Наконец, можно было бы предполагать, что итальянские государства, сила которых состояла в отработанной системе кондотты, не испытывали необходимости в создании постоянной армии. Однако реальность была иной: с одной стороны, какие бы предосторожности ни предпринимались, никогда нельзя было совершенно полагаться на верность и надежность кондотьеров, с другой – нужно было надежно обеспечить безопасность и охрану крепостей. «Наша политика – всегда иметь достойных людей как во время мира, так и во время войны», – заявляет сенат Венеции в 1421 г.
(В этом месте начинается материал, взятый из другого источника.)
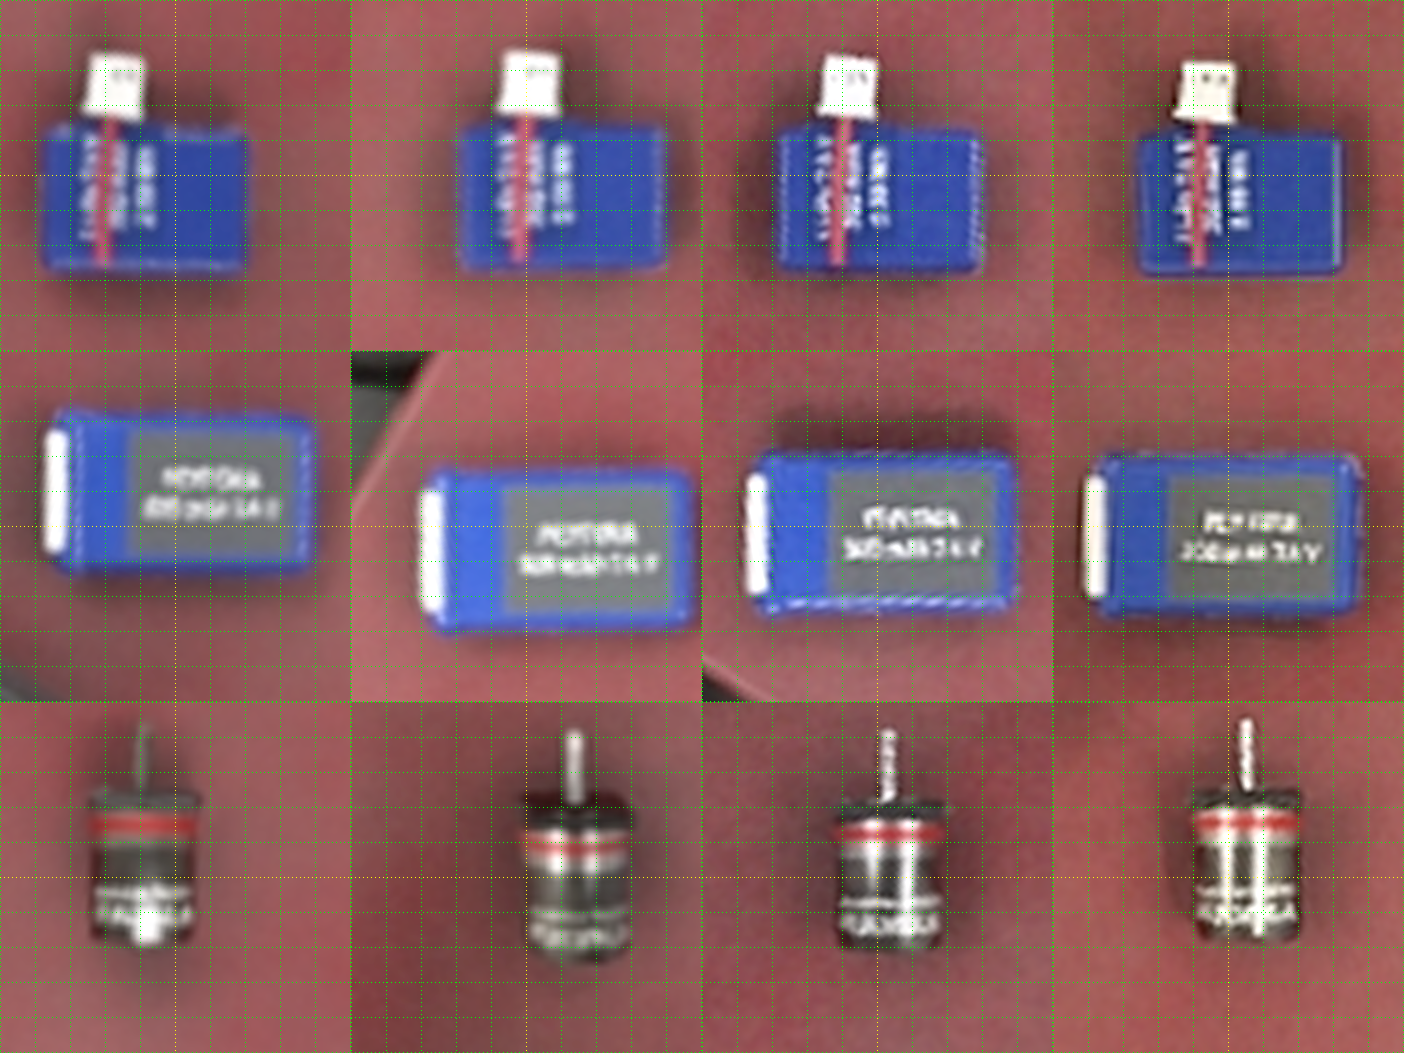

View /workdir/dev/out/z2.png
Действительно, особенно с середины XV в., некоторые итальянские государства (Светлейшая республика, Милан и Неаполитанское королевство) постоянно держали в крепостях части, находящиеся под контролем правительства.
Появление постоянных армий усилило тенденции и черты, которые, конечно, были известны и заметны и раньше, однако в гораздо меньшей степени: оно повлекло за собой разработку все более и более сложных уставов; позволило проводить коллективные учения как конницы, так и пехоты (ходьба в ногу); привело к более частому использованию униформы и знаков различия – символов воинской иерархии (например, вымпелы, штандарты и знамена в бургундской армии); породило целую лагерную цивилизацию с ее ритуалами, развлечениями, зрелищами, с ее низостями и величием. Однако к 1500 г. только зарождался феномен, который в Европе того времени (во всяком случае, абсолютистской) получит значительное развитие: пока еще нет настоящих казарм; нет постоянных пехотных и артиллерийских полков; и, главное, многие народы (например, англичане) еще упорно противятся внедрению новых военных структур. И более важный факт: в бою представители этих народов чувствуют себя не ниже солдатов профессиональных армий, а те считают их достойнми противниками.